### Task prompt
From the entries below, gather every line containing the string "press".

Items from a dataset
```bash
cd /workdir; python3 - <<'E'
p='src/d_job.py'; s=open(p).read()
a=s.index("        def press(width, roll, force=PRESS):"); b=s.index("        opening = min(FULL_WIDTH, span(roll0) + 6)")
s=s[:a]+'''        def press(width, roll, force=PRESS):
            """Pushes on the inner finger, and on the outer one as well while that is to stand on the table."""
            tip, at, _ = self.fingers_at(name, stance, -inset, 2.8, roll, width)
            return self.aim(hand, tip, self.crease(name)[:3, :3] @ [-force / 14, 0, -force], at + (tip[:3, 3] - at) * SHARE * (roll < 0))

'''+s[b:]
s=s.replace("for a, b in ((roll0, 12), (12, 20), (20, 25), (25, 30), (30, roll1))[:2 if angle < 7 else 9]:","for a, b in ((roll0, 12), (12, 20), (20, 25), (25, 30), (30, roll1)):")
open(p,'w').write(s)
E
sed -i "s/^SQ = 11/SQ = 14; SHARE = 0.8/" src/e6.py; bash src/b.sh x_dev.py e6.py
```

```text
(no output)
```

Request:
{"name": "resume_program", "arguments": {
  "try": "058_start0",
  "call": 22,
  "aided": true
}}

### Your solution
a=s.index("        def press(width, roll, force=PRESS):"); b=s.index("        opening = min(FULL_WIDTH, span(roll0) + 6)")
s=s[:a]+'''        def press(width, roll, force=PRESS):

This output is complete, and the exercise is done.